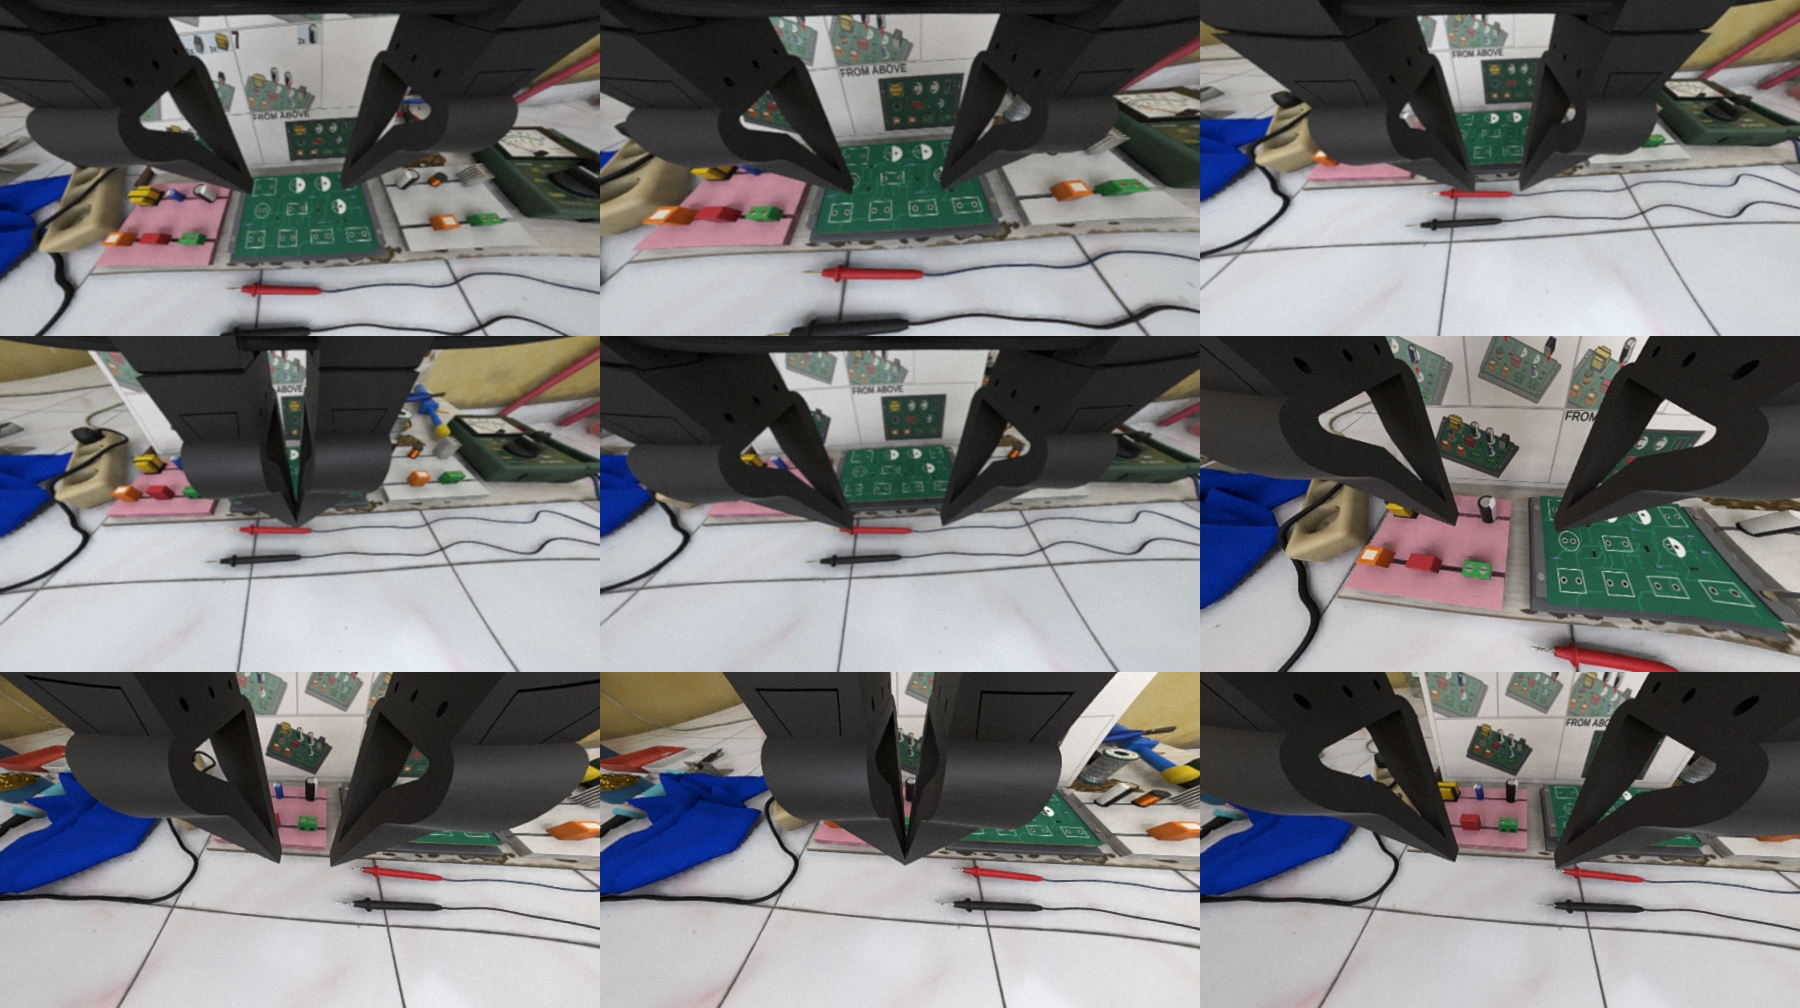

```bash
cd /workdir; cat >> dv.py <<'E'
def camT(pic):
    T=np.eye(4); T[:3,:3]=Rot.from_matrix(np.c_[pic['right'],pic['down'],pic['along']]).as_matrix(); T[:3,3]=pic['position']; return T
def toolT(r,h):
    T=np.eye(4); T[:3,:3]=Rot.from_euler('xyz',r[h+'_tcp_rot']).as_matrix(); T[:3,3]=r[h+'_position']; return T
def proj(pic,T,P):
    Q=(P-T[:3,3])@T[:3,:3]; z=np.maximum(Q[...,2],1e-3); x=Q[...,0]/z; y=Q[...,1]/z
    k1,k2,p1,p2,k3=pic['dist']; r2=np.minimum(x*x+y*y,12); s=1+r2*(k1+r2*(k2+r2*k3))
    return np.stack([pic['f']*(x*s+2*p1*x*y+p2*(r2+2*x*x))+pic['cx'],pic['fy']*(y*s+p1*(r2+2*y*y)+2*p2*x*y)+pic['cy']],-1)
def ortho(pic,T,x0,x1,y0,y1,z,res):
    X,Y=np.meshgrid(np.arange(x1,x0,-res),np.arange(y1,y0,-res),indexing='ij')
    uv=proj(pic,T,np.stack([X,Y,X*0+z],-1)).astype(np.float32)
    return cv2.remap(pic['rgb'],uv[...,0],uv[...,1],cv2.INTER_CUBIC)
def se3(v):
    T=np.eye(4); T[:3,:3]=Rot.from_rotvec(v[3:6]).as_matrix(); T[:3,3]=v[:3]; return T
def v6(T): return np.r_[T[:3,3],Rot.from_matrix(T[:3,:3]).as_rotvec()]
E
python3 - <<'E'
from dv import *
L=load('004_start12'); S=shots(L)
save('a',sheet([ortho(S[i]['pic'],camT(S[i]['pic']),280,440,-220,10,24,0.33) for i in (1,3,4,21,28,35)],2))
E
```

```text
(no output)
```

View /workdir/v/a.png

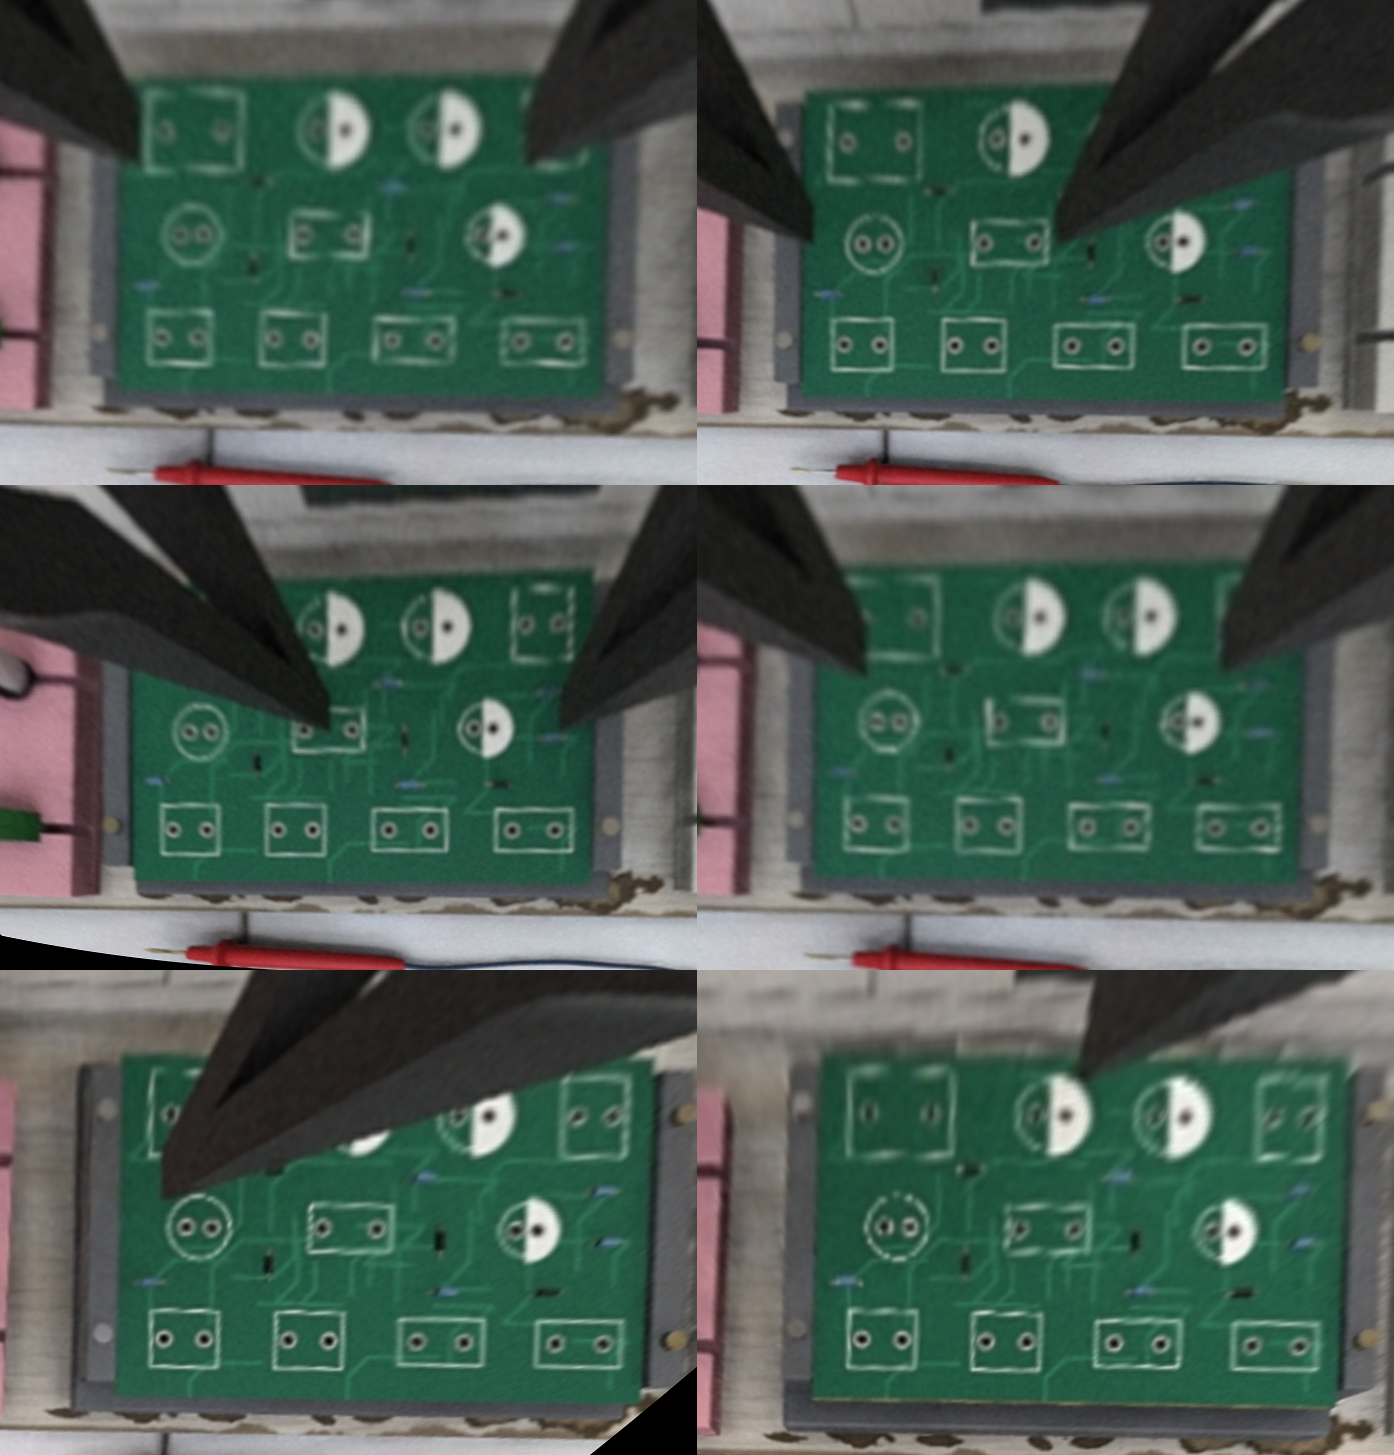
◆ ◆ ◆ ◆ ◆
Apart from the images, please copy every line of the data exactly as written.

```bash
cd /workdir; cat >> dv.py <<'E'
def camT(pic):
    T=np.eye(4); T[:3,:3]=Rot.from_matrix(np.c_[pic['right'],pic['down'],pic['along']]).as_matrix(); T[:3,3]=pic['position']; return T
def toolT(r,h):
    T=np.eye(4); T[:3,:3]=Rot.from_euler('xyz',r[h+'_tcp_rot']).as_matrix(); T[:3,3]=r[h+'_position']; return T
def proj(pic,T,P):
    Q=(P-T[:3,3])@T[:3,:3]; z=np.maximum(Q[...,2],1e-3); x=Q[...,0]/z; y=Q[...,1]/z
    k1,k2,p1,p2,k3=pic['dist']; r2=np.minimum(x*x+y*y,12); s=1+r2*(k1+r2*(k2+r2*k3))
    return np.stack([pic['f']*(x*s+2*p1*x*y+p2*(r2+2*x*x))+pic['cx'],pic['fy']*(y*s+p1*(r2+2*y*y)+2*p2*x*y)+pic['cy']],-1)
def ortho(pic,T,x0,x1,y0,y1,z,res):
    X,Y=np.meshgrid(np.arange(x1,x0,-res),np.arange(y1,y0,-res),indexing='ij')
    uv=proj(pic,T,np.stack([X,Y,X*0+z],-1)).astype(np.float32)
    return cv2.remap(pic['rgb'],uv[...,0],uv[...,1],cv2.INTER_CUBIC)
def se3(v):
    T=np.eye(4); T[:3,:3]=Rot.from_rotvec(v[3:6]).as_matrix(); T[:3,3]=v[:3]; return T
def v6(T): return np.r_[T[:3,3],Rot.from_matrix(T[:3,:3]).as_rotvec()]
E
python3 - <<'E'
from dv import *
L=load('004_start12'); S=shots(L)
save('a',sheet([ortho(S[i]['pic'],camT(S[i]['pic']),280,440,-220,10,24,0.33) for i in (1,3,4,21,28,35)],2))
E
```

```text
(no output)
```

View /workdir/v/a.png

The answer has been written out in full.